- Promotional poster
- Also known as: New Gisaeng Story
- Genre: Romance, Melodrama
- Written by: Im Sung-han
- Directed by: Lee Young-hee Son Moon-kwon
- Starring: Im Soo-hyang Sung Hoon Han Hye-rin
- Country of origin: South Korea
- Original language: Korean
- No. of episodes: 52

Production
- Producer: Oh Se-kang
- Running time: 60 minutes
- Production company: Golden Pine

Original release
- Network: Seoul Broadcasting System
- Release: 23 January – 17 July 2011

= New Tales of Gisaeng =

2011 South Korean television series

New Tales of Gisaeng (also known as New Gisaeng Story) is a 2011 South Korean television series starring Im Soo-hyang, Sung Hoon, and Han Hye-rin.
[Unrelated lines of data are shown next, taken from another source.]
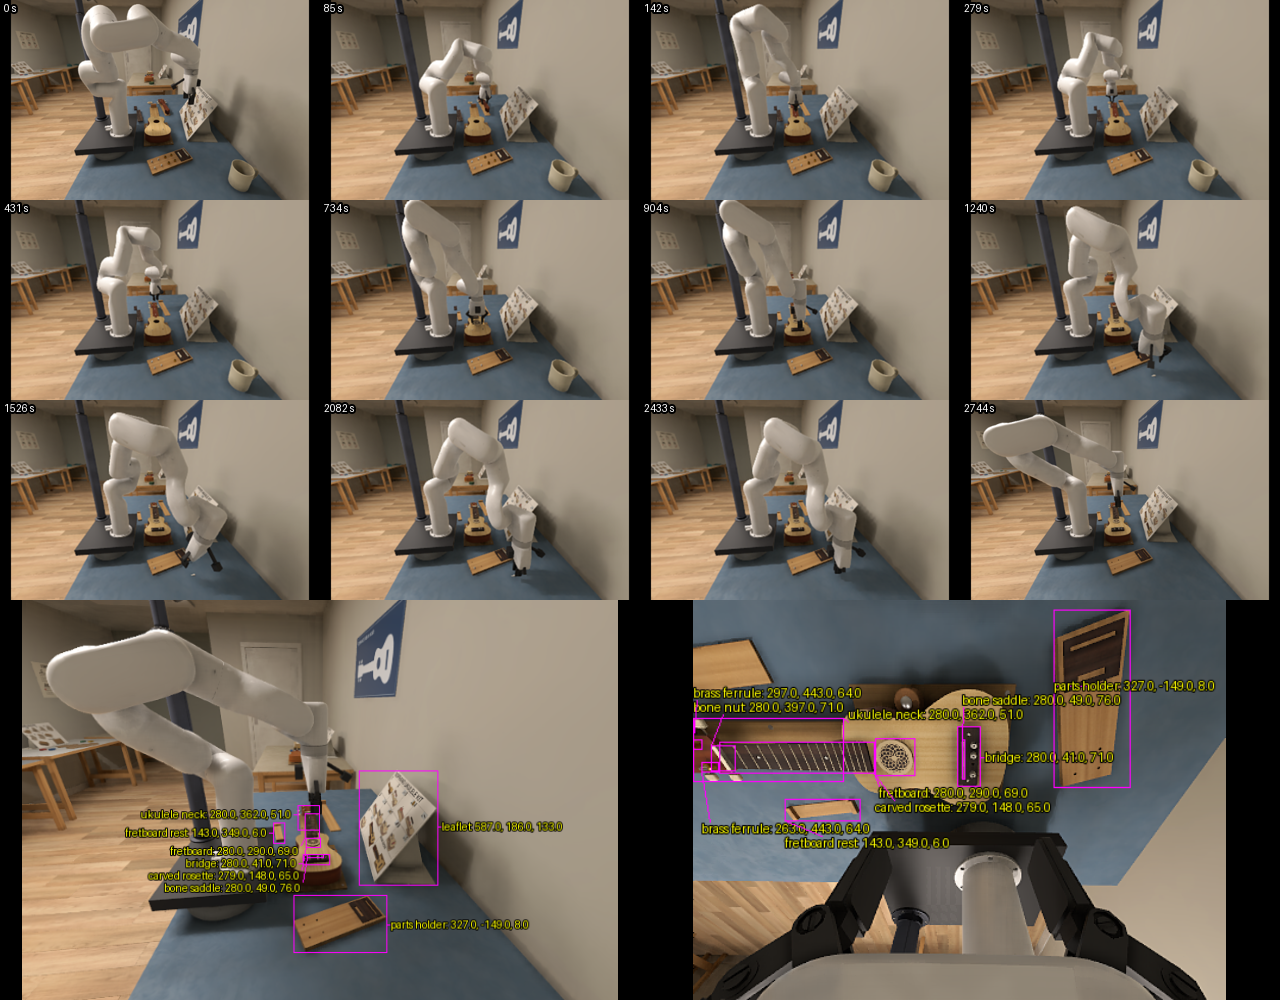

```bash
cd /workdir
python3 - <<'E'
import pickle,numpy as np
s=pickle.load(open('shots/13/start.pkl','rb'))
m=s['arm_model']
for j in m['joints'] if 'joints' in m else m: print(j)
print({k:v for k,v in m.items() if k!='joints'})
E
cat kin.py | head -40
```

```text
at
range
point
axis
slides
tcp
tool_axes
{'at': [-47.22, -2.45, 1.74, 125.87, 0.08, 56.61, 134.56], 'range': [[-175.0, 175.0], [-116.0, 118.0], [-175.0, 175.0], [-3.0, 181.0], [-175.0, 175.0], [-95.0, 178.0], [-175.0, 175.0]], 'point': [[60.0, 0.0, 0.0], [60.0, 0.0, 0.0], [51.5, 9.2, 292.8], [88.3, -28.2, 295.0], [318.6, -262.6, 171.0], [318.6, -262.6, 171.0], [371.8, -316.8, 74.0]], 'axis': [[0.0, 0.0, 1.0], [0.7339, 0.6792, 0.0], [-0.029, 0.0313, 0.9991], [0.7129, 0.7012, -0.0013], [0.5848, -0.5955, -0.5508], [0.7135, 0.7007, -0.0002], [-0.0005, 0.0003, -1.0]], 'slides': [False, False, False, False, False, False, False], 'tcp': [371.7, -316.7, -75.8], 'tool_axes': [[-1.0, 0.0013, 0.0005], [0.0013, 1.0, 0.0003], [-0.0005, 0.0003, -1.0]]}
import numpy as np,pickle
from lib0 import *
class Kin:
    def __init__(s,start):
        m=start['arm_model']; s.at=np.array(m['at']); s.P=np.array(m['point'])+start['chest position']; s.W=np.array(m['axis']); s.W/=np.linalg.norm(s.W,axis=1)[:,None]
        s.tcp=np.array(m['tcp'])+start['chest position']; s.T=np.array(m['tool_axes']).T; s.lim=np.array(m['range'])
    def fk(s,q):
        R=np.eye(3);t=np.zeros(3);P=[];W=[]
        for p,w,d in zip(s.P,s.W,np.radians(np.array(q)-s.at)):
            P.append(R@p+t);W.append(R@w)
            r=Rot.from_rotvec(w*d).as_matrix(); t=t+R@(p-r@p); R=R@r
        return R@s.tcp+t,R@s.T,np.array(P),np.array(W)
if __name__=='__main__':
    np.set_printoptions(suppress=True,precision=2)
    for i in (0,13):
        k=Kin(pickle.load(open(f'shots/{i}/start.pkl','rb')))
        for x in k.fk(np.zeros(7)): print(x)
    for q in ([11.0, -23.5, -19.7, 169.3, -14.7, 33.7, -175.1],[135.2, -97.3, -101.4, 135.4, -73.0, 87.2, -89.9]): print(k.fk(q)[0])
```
Written by Im Sung-han and directed by Son Moon-kwon, it aired on SBS from January 23 to July 17, 2011, on Saturdays and Sundays at 21:45 for 52 episodes. It is based on Lee Hyun-su's novel of the same name.

==Plot==
"Gisaeng" was the Korean equivalent of a geisha or courtesan knowledgeable in poetry, dance, music, culture and politics, who entertained noblemen and royalty of the Joseon period. This series explores the premise that gisaeng still existed in modern-day Korea.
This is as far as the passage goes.